In the wake of a host of negative developments, Theranos Inc. is reportedly under investigation by the Department of Justice and the Securities and Exchange Commission. The SEC and DOJ inquiries are likely to focus on whether Theranos misled investors about the state of its technology and operations. Even beyond potential misrepresentation issues, we believe the SEC may also be focused on the adequacy of internal controls at privately-held companies, potentially viewing governance and control problems as contributing factors to other issues.
Theranos has also been dealing with issues raised by the FDA and the Centers for Medicare and Medicaid Services (CMS), including quality control concerns involving the company’s lab testing process.

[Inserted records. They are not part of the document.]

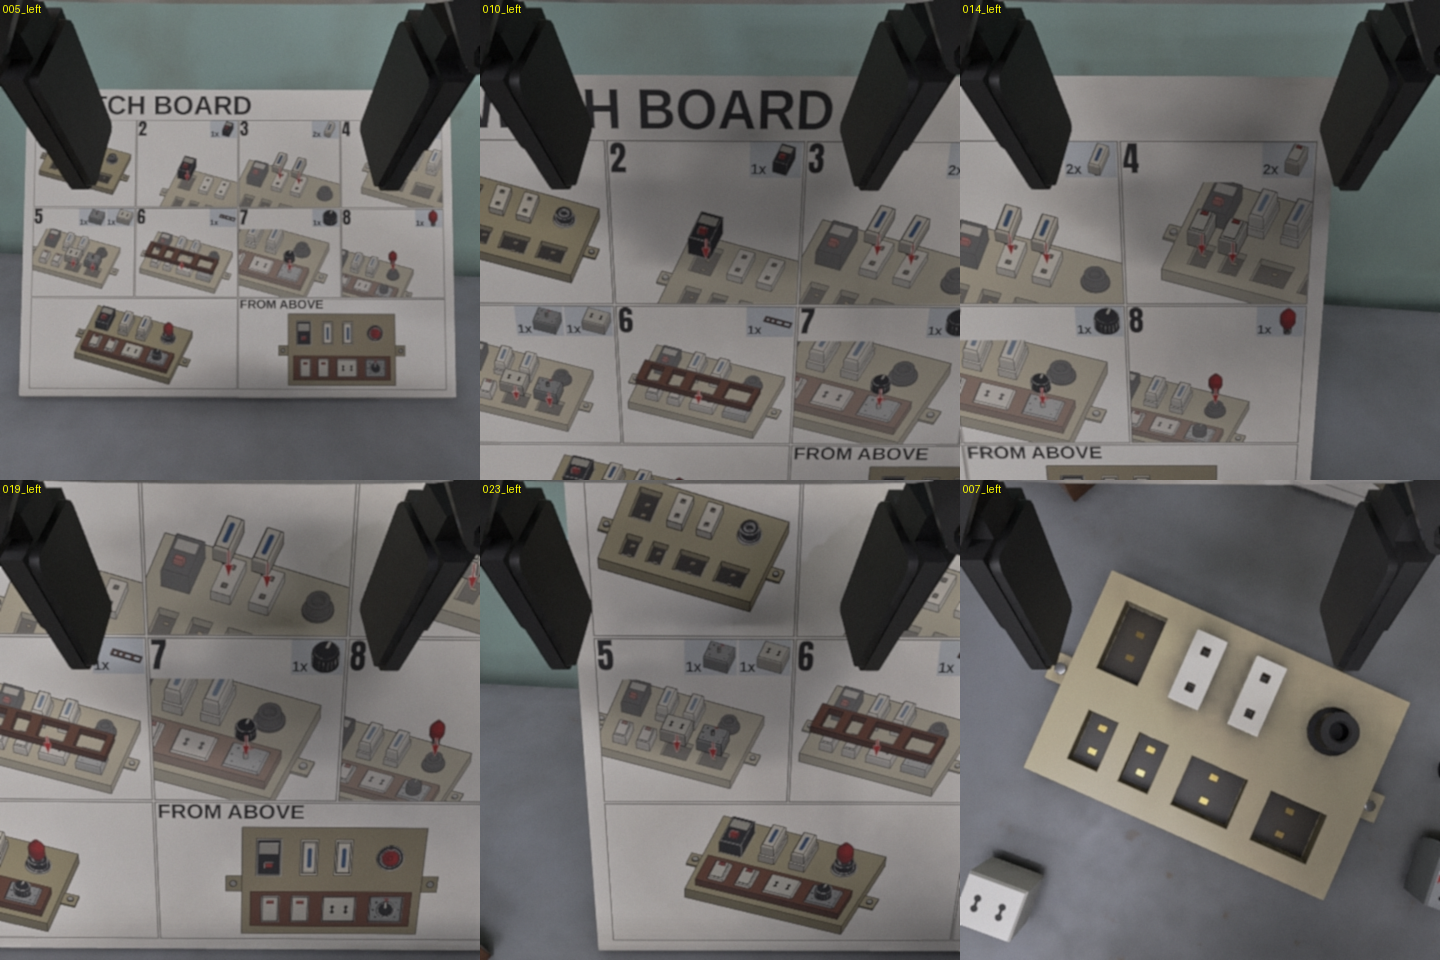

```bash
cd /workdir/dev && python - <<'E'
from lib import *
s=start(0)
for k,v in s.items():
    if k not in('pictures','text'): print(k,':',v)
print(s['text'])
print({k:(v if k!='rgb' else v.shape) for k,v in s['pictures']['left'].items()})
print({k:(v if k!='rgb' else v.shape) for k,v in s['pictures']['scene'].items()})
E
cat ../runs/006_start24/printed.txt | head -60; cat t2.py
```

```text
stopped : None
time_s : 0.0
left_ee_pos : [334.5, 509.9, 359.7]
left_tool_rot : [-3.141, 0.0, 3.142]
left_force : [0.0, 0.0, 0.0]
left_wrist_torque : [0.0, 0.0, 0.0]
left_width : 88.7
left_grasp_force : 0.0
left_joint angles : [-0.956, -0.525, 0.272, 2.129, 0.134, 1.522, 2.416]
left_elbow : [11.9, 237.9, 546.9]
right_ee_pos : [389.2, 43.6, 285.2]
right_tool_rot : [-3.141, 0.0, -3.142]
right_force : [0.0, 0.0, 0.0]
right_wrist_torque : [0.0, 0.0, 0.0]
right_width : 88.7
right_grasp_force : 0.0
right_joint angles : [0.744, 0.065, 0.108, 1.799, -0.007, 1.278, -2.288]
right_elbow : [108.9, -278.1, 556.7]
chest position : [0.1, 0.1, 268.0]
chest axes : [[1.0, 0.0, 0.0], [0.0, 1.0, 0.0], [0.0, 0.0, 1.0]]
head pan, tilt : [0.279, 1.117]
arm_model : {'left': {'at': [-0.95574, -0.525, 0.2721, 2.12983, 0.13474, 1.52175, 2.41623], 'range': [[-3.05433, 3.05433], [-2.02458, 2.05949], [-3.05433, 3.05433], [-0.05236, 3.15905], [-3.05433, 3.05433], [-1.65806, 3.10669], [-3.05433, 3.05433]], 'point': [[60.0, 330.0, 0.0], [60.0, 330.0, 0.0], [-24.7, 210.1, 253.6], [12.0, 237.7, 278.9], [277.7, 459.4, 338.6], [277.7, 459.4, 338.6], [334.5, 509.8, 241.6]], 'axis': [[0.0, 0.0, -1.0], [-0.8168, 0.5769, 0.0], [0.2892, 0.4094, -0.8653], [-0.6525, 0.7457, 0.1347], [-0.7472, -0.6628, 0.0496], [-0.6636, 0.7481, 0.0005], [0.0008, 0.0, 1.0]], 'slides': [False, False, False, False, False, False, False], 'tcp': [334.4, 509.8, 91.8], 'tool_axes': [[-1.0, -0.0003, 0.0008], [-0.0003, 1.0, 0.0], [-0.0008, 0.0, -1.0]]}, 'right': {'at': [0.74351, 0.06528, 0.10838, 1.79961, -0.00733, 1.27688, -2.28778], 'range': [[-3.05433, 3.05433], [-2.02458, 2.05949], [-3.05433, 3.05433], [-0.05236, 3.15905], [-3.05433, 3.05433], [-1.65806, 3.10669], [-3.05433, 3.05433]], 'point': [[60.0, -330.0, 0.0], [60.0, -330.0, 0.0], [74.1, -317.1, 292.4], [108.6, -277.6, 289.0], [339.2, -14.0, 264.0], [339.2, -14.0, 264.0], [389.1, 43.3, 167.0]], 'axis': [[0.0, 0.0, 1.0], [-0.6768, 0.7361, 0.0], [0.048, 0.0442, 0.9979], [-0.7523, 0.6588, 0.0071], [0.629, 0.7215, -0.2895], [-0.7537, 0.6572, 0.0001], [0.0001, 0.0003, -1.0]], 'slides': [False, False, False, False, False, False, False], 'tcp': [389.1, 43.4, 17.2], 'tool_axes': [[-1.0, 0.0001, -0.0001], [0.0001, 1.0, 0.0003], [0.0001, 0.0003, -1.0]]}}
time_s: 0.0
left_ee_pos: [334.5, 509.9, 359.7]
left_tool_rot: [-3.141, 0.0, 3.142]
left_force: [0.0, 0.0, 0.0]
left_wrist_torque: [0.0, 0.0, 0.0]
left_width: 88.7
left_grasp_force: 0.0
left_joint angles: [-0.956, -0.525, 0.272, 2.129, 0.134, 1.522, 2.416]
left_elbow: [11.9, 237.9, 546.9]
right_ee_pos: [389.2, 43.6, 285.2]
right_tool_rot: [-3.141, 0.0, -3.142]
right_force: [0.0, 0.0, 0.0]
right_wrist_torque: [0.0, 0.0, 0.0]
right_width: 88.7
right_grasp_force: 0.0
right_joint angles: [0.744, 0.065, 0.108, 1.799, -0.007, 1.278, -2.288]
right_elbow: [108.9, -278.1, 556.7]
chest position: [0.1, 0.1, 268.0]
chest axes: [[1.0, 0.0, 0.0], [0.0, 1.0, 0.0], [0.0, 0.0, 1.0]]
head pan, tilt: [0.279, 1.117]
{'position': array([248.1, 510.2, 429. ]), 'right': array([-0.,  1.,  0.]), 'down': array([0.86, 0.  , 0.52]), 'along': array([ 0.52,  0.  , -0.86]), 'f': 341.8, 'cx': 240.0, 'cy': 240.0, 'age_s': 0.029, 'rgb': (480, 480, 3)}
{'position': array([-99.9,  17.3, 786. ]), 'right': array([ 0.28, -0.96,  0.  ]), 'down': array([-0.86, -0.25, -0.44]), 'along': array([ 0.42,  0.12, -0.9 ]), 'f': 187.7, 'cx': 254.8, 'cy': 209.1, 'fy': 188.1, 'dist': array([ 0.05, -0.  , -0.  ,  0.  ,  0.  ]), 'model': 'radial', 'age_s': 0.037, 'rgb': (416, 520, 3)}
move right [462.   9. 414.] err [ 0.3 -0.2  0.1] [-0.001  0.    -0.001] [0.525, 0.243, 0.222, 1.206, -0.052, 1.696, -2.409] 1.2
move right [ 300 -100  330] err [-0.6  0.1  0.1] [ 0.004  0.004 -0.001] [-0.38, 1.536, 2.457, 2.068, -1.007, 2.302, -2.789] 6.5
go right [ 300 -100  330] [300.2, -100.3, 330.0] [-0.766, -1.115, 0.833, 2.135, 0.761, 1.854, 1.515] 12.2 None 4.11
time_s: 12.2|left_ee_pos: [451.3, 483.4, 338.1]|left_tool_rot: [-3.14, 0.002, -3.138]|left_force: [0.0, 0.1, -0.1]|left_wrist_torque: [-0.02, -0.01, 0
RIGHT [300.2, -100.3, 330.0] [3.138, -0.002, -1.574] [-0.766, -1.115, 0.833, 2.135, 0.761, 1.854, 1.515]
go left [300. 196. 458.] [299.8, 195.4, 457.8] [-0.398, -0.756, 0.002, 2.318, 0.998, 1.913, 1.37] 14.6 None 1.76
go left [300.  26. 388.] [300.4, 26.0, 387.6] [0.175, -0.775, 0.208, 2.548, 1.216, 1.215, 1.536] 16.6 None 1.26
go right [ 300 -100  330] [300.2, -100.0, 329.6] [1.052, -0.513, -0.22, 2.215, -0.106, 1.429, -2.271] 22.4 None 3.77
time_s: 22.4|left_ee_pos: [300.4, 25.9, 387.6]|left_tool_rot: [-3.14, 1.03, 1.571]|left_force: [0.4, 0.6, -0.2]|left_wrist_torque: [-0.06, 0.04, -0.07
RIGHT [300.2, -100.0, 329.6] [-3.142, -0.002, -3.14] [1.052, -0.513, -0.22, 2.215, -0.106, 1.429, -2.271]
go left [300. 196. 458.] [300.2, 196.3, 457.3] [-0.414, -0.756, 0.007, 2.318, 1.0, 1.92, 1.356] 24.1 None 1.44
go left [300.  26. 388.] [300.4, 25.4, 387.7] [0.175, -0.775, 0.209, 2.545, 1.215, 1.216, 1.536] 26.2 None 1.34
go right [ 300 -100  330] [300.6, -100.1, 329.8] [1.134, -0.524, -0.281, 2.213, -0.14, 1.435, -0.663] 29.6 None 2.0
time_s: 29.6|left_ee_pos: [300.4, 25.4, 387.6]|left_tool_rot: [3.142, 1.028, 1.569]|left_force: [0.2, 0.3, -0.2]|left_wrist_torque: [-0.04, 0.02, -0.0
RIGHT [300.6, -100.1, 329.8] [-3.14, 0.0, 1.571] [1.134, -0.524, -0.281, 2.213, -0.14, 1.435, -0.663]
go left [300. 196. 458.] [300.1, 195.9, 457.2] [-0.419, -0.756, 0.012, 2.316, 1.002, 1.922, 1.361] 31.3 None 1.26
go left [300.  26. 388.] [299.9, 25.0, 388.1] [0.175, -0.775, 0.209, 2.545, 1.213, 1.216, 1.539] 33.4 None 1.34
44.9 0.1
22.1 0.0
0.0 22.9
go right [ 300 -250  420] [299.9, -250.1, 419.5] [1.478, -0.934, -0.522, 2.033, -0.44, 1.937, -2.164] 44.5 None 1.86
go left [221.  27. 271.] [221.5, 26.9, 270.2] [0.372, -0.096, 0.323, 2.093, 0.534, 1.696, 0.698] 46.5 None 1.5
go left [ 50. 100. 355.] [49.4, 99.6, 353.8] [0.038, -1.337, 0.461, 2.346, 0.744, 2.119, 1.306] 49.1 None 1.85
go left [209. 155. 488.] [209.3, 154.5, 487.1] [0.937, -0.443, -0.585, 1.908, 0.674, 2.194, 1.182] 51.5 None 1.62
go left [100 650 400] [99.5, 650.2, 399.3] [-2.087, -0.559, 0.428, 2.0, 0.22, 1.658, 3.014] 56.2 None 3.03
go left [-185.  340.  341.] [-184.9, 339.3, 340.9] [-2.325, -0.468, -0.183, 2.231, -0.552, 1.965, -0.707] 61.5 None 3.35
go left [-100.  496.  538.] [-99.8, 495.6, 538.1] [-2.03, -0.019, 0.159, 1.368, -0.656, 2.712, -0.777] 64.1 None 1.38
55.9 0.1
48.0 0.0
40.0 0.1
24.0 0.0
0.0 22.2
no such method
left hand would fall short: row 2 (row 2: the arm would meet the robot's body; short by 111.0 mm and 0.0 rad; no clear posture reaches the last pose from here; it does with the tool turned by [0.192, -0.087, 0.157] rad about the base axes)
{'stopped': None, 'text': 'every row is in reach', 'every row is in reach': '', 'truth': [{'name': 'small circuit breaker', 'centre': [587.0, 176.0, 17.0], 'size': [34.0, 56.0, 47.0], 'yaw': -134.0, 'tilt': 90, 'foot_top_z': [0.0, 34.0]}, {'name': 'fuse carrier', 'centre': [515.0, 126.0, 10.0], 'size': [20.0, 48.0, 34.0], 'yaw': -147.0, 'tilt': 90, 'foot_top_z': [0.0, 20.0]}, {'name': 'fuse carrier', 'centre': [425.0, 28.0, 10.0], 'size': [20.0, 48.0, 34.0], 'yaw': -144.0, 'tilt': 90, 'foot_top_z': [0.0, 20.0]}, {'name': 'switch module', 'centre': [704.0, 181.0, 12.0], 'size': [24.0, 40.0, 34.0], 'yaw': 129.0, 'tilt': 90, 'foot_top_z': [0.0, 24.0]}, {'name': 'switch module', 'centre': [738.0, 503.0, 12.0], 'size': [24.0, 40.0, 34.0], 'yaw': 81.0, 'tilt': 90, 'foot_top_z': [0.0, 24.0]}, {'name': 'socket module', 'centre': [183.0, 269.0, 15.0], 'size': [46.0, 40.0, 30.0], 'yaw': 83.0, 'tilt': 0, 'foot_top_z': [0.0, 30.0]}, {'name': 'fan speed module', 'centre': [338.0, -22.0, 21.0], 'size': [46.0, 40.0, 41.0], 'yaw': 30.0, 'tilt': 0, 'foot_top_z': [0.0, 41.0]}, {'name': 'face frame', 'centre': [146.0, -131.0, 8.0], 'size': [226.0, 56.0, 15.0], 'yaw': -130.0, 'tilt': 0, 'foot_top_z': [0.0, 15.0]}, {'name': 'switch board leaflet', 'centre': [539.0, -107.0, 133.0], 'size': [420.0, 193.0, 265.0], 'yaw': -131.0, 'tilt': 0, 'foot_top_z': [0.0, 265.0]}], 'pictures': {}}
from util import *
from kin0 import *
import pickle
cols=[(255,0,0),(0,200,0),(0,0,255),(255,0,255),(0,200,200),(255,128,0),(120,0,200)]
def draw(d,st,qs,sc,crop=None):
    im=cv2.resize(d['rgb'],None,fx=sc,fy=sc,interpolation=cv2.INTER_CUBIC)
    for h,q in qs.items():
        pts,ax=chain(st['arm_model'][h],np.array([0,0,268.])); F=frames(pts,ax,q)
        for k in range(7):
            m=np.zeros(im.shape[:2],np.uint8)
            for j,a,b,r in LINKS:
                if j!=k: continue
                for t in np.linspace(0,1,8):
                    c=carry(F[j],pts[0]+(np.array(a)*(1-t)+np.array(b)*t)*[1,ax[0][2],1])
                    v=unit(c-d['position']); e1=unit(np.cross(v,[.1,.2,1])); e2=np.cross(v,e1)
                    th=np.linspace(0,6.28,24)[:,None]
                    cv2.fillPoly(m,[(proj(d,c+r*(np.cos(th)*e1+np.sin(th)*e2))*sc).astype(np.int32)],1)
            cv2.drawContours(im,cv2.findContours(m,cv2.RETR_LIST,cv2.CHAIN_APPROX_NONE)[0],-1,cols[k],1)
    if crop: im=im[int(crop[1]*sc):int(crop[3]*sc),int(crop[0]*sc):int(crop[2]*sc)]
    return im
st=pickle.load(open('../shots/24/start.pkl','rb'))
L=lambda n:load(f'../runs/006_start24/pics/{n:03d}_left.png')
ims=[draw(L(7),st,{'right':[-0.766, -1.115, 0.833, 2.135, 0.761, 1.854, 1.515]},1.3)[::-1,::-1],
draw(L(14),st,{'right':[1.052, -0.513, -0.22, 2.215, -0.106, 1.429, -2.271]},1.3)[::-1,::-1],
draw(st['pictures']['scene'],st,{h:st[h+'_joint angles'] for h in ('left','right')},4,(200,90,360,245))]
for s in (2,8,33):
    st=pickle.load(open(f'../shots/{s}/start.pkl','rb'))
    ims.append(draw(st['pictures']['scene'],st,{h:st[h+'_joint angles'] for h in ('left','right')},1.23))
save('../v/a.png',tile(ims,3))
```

The SEC may have parallel concerns about the company’s internal controls over financial reporting. Under pressure to perform to the expectations of the company’s $9 billion valuation and to prove the viability of its signature technology, it is possible that enhancing internal controls may not have been the company’s top priority.
Private companies are still subject to SEC action for violations of the antifraud provisions, even though they are not typically subject to reporting and internal control requirements set out in the federal securities laws. We believe the SEC may expand its footprint and focus on whether internal controls are adequate at rapidly-growing private companies.
As we previously discussed, in a recent speech addressing issues relating to pre-IPO companies, SEC Chair Mary Jo White noted that the SEC was looking closely at privately-held “unicorns”, even where the investors appeared to be venture capital and private equity funds. She stated that control issues were a major risk factor that could lead to opportunities to misstate financial results: “The risk of distortion and inaccuracy is amplified because start-up companies, even quite mature ones, often have far less robust internal controls and governance procedures than most public companies.” Newly-public companies are not immune to these pressures. For example, Chair White cited a recent action filed by the SEC alleging that a company and its executive inflated results to meet projections during its first year public, which occurred in part because of insufficient internal controls.
Similarly, startup founders are dependent on each successive round of funding. With the private funding environment getting more challenging and the IPO market largely non-existent (notwithstanding the recent IPO of Acacia), private companies are beginning to face a binary outcome: obtain private financing or go out of business. When the choice comes down to survival as a company, there may be temptations to push the envelope on financial results and projections.
For investors, the allegations regarding Theranos are a good reminder that eye-popping valuations for private companies can be inherently subjective, and may be affected by inadequate internal controls.
Even where there is ultimately no enforcement action, we expect that greater focus by the SEC on privately-held companies will drain time and resources not only from those companies, but also their investors, brokers, placement agents, and other liquidity providers. In these situations we expect the SEC to focus not only on company representations during fundraising, but also on the company’s internal reporting procedures. Private funds that invest in privately-held unicorns would be wise to look carefully at related representations the company made to them as well those provided to later investors, in addition to examining the internal control processes at the company.